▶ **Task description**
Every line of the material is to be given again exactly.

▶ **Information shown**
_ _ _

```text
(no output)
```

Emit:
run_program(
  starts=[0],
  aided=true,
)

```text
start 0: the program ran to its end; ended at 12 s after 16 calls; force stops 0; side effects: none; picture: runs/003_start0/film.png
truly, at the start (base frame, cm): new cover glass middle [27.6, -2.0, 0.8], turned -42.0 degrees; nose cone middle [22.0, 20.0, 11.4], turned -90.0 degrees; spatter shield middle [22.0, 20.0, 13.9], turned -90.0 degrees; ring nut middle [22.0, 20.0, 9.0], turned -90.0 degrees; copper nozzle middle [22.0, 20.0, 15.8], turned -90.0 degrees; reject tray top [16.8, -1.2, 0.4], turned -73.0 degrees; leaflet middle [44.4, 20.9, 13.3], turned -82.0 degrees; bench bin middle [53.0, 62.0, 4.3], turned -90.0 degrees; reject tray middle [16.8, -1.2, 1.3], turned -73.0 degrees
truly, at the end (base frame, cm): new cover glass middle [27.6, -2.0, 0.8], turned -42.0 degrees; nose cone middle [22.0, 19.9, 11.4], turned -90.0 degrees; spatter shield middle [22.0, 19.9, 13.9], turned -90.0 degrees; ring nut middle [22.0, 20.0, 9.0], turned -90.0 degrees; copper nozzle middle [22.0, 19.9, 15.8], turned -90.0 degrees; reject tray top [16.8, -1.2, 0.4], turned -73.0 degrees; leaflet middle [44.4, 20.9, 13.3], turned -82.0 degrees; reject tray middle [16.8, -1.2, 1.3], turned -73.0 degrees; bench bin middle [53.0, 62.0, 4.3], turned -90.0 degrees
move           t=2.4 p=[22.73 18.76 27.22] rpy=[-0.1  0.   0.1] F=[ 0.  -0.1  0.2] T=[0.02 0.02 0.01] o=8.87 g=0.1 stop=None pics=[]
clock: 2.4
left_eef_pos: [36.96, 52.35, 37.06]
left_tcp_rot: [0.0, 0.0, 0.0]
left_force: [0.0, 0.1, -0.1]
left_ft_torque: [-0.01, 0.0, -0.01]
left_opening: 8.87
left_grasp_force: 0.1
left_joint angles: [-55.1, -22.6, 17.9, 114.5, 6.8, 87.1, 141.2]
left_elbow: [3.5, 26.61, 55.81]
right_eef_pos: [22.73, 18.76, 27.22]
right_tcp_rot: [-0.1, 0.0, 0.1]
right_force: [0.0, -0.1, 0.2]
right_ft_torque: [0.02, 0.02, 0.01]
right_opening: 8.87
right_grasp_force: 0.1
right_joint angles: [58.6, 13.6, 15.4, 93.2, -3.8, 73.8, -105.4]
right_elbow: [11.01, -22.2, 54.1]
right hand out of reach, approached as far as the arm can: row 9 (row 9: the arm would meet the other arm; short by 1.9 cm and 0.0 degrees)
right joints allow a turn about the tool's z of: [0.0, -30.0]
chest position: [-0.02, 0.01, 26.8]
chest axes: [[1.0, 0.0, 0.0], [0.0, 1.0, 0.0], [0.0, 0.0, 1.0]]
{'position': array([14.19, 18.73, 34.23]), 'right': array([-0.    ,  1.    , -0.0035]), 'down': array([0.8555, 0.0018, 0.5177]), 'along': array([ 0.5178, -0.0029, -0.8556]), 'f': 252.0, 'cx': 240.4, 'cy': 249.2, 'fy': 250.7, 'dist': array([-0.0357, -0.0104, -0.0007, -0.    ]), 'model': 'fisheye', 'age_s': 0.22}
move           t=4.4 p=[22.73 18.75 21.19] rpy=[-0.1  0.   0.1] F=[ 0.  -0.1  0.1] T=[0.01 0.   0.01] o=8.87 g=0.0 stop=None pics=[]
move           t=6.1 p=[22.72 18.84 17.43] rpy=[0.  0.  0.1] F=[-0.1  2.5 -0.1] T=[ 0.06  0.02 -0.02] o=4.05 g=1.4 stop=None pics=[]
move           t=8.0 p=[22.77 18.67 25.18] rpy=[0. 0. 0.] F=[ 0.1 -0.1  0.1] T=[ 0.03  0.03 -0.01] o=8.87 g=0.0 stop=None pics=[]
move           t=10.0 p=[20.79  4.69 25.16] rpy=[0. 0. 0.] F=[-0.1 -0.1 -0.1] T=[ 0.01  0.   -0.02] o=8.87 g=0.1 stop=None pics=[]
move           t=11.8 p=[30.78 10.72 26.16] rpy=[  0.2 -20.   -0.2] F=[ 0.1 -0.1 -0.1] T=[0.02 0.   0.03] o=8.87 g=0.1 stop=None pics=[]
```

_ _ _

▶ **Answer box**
```text
(no output)
```

Emit:
run_program(
  starts=[0],
  aided=true,
)

```text
start 0: the program ran to its end; ended at 12 s after 16 calls; force stops 0; side effects: none; picture: runs/003_start0/film.png
truly, at the start (base frame, cm): new cover glass middle [27.6, -2.0, 0.8], turned -42.0 degrees; nose cone middle [22.0, 20.0, 11.4], turned -90.0 degrees; spatter shield middle [22.0, 20.0, 13.9], turned -90.0 degrees; ring nut middle [22.0, 20.0, 9.0], turned -90.0 degrees; copper nozzle middle [22.0, 20.0, 15.8], turned -90.0 degrees; reject tray top [16.8, -1.2, 0.4], turned -73.0 degrees; leaflet middle [44.4, 20.9, 13.3], turned -82.0 degrees; bench bin middle [53.0, 62.0, 4.3], turned -90.0 degrees; reject tray middle [16.8, -1.2, 1.3], turned -73.0 degrees
truly, at the end (base frame, cm): new cover glass middle [27.6, -2.0, 0.8], turned -42.0 degrees; nose cone middle [22.0, 19.9, 11.4], turned -90.0 degrees; spatter shield middle [22.0, 19.9, 13.9], turned -90.0 degrees; ring nut middle [22.0, 20.0, 9.0], turned -90.0 degrees; copper nozzle middle [22.0, 19.9, 15.8], turned -90.0 degrees; reject tray top [16.8, -1.2, 0.4], turned -73.0 degrees; leaflet middle [44.4, 20.9, 13.3], turned -82.0 degrees; reject tray middle [16.8, -1.2, 1.3], turned -73.0 degrees; bench bin middle [53.0, 62.0, 4.3], turned -90.0 degrees
move           t=2.4 p=[22.73 18.76 27.22] rpy=[-0.1  0.   0.1] F=[ 0.  -0.1  0.2] T=[0.02 0.02 0.01] o=8.87 g=0.1 stop=None pics=[]
clock: 2.4
left_eef_pos: [36.96, 52.35, 37.06]
left_tcp_rot: [0.0, 0.0, 0.0]
left_force: [0.0, 0.1, -0.1]
left_ft_torque: [-0.01, 0.0, -0.01]
left_opening: 8.87
left_grasp_force: 0.1
left_joint angles: [-55.1, -22.6, 17.9, 114.5, 6.8, 87.1, 141.2]
left_elbow: [3.5, 26.61, 55.81]
right_eef_pos: [22.73, 18.76, 27.22]
right_tcp_rot: [-0.1, 0.0, 0.1]
right_force: [0.0, -0.1, 0.2]
right_ft_torque: [0.02, 0.02, 0.01]
right_opening: 8.87
right_grasp_force: 0.1
right_joint angles: [58.6, 13.6, 15.4, 93.2, -3.8, 73.8, -105.4]
right_elbow: [11.01, -22.2, 54.1]
right hand out of reach, approached as far as the arm can: row 9 (row 9: the arm would meet the other arm; short by 1.9 cm and 0.0 degrees)
right joints allow a turn about the tool's z of: [0.0, -30.0]
chest position: [-0.02, 0.01, 26.8]
chest axes: [[1.0, 0.0, 0.0], [0.0, 1.0, 0.0], [0.0, 0.0, 1.0]]
{'position': array([14.19, 18.73, 34.23]), 'right': array([-0.    ,  1.    , -0.0035]), 'down': array([0.8555, 0.0018, 0.5177]), 'along': array([ 0.5178, -0.0029, -0.8556]), 'f': 252.0, 'cx': 240.4, 'cy': 249.2, 'fy': 250.7, 'dist': array([-0.0357, -0.0104, -0.0007, -0.    ]), 'model': 'fisheye', 'age_s': 0.22}
move           t=4.4 p=[22.73 18.75 21.19] rpy=[-0.1  0.   0.1] F=[ 0.  -0.1  0.1] T=[0.01 0.   0.01] o=8.87 g=0.0 stop=None pics=[]
move           t=6.1 p=[22.72 18.84 17.43] rpy=[0.  0.  0.1] F=[-0.1  2.5 -0.1] T=[ 0.06  0.02 -0.02] o=4.05 g=1.4 stop=None pics=[]
move           t=8.0 p=[22.77 18.67 25.18] rpy=[0. 0. 0.] F=[ 0.1 -0.1  0.1] T=[ 0.03  0.03 -0.01] o=8.87 g=0.0 stop=None pics=[]
move           t=10.0 p=[20.79  4.69 25.16] rpy=[0. 0. 0.] F=[-0.1 -0.1 -0.1] T=[ 0.01  0.   -0.02] o=8.87 g=0.1 stop=None pics=[]
move           t=11.8 p=[30.78 10.72 26.16] rpy=[  0.2 -20.   -0.2] F=[ 0.1 -0.1 -0.1] T=[0.02 0.   0.03] o=8.87 g=0.1 stop=None pics=[]
```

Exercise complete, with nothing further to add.